Structurally, Wall Street has encouraged this extreme greed and inequality under the rationale of "trickle down" economics. But while even the Wall Street Journal acknowledges that big business is faring just fine in this economic crisis, the estimated 75% of Americans who've been touched by unemployment and recession aren't feeling a drop of that trickle.

Meanwhile, the New York Times echoed a report in the Financial Times that the business lobby is bucking against new disclosure requirements in financial-reform legislation that will require corporations to compute the discrepancy between salary and benefits paid to CEOs compared with those paid to regular workers in companies. The business lobby insists the complaint over the regulation is about "logistical" challenges -- but, in truth, they don't want the failure of "trickle-down economics" to be so blatantly and indisputably proven.

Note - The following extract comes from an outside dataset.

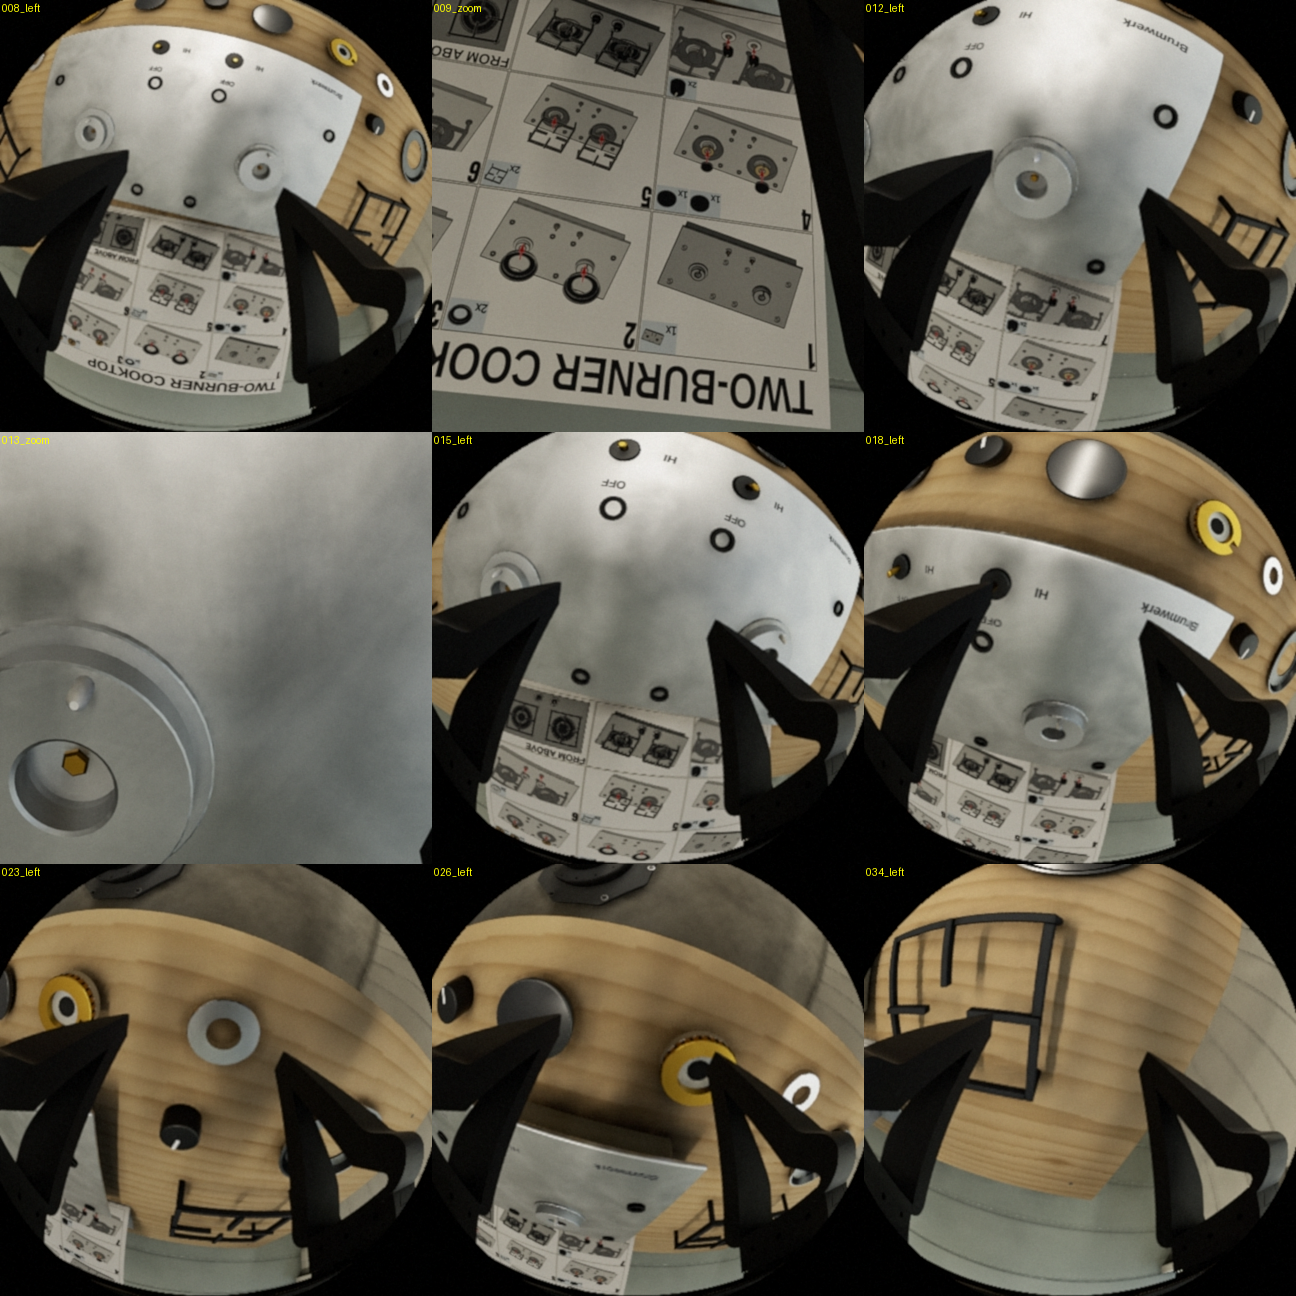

The New York Times writes: "It is clear that C.E.O. pay has skyrocketed while workers' pay has stagnated; it is also clear that skewed pay and rising income inequality correlate to bubbles and crashes." While in 1960 the average American CEO made 61 times what the average worker in his or her company was paid, now CEOs make an average of 411 times what their workers are paid. Some CEOs make 900 times more than their lowest-paid employees. Are those CEOs really working 900 times harder? Or have we rigged our economic system to help CEOs and hurt the rest of us? Income and wealth for the top 1% of America has been growing while, adjusted for inflation, the rest of us are actually working harder and harder for less and less reward.

Given all that, conservatives want to give the richest of the rich EVEN MORE money from our public pockets?

In the Constitution, our Founding Fathers gave the federal government the ability to "lay and collect taxes, duties, imposts, and excises, pay the Debts and provide for the common Defense and general Welfare of the United States." That "general Welfare" includes distributing resources more fairly and creating equal opportunity for all. These are core American values. We recognize that the children of Donald Trump inherently start off their lives several steps ahead of your kids or mine -- let alone the child of a single, young mother who doesn't have a job or a place to live. What makes America a great nation is not that the rich get richer but that we create conditions so those who start below have a chance at catching up and even getting rich themselves. Our national pride comes from what everyday Americans are able to achieve here, not from multiplying the largess of already-successful billionaires.

But conservatives have corrupted the idea of fair distribution not just to oppose providing vital supports for poor and working class families but to endorse policies that actually re-distribute money from average Americans to the very, very rich. Make no mistake about it, when Republicans call for extending Bush-era tax breaks on the richest of the rich, that means re-distributing OUR government funds away from unemployment benefits, veterans services, food stamp programs and public schools.

The independent Council of Economic Advisers has said government spending to stimulate the economy created between 2.5 and 3.6 million jobs in the second quarter of 2010. According to the Wall Street Journal 70% of economists say that government stimulus spending helped the economy. So let's make this simple -- a dollar in the hands of government does more to help the economy and jobs (including YOUR job and YOUR family's bottom line) than that same dollar in the hands of the richest of the rich.

Our economic crisis was caused by deep, structural problems -- free-trade agreements sending manufacturing jobs oversees, to decimating worker protections to letting finance capital run wild. But scholars have also found a striking correlation between inequality and economic crises -- as the gap between the rich and the rest of us gets bigger, recessions erupt. Conservatives are right in accusing some of us "liberals" of seeing an opportunity within this financial crisis. We see an opportunity to finally make the American economy work for working people instead of just the super rich.